’Til Love Do Us Part
As with the beginning of countless classic romantic comedies, Jessica and I realized from the start that ours was far from a match made in romantic partner heaven.
She had a prestigious, high-paying executive job; I was a writer constantly scrambling for work. She lived in a beautiful home in the Hollywood Hills, with a swimming pool and luxury car; I drove a used Ford Taurus and got a break on my humble Fairfax District’s apartment’s rent by doing assorted managerial tasks. Her knowledge of French champagnes and wines was second only to mine of the varieties of chips at the 3rd and La Brea Trader Joe’s. While she loved having deep discussions about weighty topics, theater, opera, and sharing innermost thoughts and feelings, I was more into popular culture and keeping things light, comedic and on the surface.

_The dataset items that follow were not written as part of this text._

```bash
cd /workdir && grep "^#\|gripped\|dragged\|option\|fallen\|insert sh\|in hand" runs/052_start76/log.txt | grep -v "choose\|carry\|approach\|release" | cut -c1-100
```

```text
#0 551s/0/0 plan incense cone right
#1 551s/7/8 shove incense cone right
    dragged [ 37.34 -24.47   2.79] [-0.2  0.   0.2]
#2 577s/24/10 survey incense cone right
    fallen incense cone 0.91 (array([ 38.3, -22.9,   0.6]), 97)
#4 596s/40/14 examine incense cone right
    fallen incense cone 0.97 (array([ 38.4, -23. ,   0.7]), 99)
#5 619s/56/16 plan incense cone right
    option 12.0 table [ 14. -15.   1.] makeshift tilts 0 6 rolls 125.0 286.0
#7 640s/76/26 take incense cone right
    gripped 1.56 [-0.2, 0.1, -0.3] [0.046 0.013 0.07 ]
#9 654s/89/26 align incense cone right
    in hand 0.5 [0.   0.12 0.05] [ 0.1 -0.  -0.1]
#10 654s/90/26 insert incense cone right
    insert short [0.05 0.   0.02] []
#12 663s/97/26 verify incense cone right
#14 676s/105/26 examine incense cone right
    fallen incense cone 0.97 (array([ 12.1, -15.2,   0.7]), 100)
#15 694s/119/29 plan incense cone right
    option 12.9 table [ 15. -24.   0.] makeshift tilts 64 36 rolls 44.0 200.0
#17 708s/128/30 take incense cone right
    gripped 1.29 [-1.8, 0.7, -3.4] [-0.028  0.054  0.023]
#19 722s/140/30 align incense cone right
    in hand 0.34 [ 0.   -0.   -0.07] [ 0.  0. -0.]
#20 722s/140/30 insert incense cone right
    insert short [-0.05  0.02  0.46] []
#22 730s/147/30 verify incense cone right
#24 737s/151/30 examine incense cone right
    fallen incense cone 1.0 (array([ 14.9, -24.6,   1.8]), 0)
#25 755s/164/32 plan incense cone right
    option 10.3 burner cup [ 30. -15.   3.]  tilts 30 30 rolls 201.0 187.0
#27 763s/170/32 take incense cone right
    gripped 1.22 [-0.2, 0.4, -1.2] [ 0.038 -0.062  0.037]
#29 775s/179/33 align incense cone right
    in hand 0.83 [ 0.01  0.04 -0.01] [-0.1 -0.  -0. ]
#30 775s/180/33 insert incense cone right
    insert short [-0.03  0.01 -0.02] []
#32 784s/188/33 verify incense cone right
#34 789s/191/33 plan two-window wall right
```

Jessica proposed that since we were so different, and obviously not one another’s soul mates, but were attracted to each other nonetheless, why not love the one we’re with — date each other regularly while we continued searching for our closer matches? And as soon as one of us met someone who was a better match, we’d inform the other so as to end our arrangement. The only unknowns would be how long we would last together and which of us would end it. But until then, Friends With Benefits while looking for one’s soul mate? Suggested by the woman in the relationship? Where do I sign?
About nine months into my relationship with Jessica, I found such a connection with Sarah, who even laughed out loud and frequently at my jokes, which of course is catnip for any man, especially a comedy writer. While my relationship with Jessica was pleasant, secure, and affectionate, the one with Sarah awakened my heart and energized my soul. There was real connection and heat.
I envisioned informing Jessica about Sarah, and Jessica responding, “Oh, thank god. This makes it that much easier for me to let you know about my budding relationship with Don, whom I met in my UCLA Extension ‘Advanced Survey of French Champagnes’ seminar.”
What I never anticipated was Jessica’s response when I told her: tears. I was stunned to discover that Jessica did not want me to leave. She was not dating anyone, nor had she even been looking to date anyone while we were together. Apparently, she had grown to love me and wanted me to stay.
I reminded her of our special agreement, which was the whole initial reason for us both having agreed to our dating arrangement, and, which I added, was her suggestion in the first place.
And then, Jessica surprised me again by sweetening the deal. She told me she had visions of us living together as a couple, travelling the world. She’d pay for everything and support my writing career. I could forget worrying about bills or a day job.
Oh, man! One woman tempts me with passion and laughter; the other with life-long financial security and international travel. Isn’t there some mad scientist who could breed them together and create one cloned woman who had it all — a financially secure, passionate, emotional laugher? Paging Dr. Frankenstein!
I had visions of my future life with Jessica. We’d be in some charming little flat in Paris. I’d be working on my Great American Novel while she read the works of Victor Hugo on the sofa. Occasionally, I’d look out the window at the moon coming up over the Eiffel Tower. Off in the distance, a street musician played “La Vie en Rose” on the accordion. We’d wander down to dinner at one of Paris’s intriguing cafes in the Latin Quarter. Jessica would teach me about Pinot Noirs and adjust my beret to the perfect angle. As we enjoyed our four-star meal, we’d plan our next vacation to Rome. Rent? Job search? Credit card late payment fees? Things of the past! My main job would be to love Jessica. It didn’t take a genius to see the appeal.
Visions of my future life with Sarah appeared next. Earning a living would be a challenge for both of us. We’d travel and take trips, but they’d mostly be in the Los Angeles area, and if we did go abroad, our lodging and dining choices would certainly not be at the same level as those with Jessica. I could still be a writer, but the writing would have to be done at night and on weekends, wedged in around my day job to pay the bills. And yet, there was no denying that with Sarah, I’d have what I wanted even more than financial security and luxurious European trips — non-stop, passionate, full-throttle love and laughter. And there it was. I decided that those were the things I didn’t want to live without, couldn’t live without.
Do I have regrets these days? Honestly, yes, from time to time. Especially when things get tight financially. But those regrets become short-lived when I consider Sarah’s priceless laughter, love, and passion. At any income level, that’s the only kind of match made in true romantic partner heaven. Cue “La Vie en Rose” as Sarah and I slow dance under a streetlight, and she adjusts my Canter’s Deli baseball cap to the perfect angle, in the romantic Fairfax District of Los Angeles.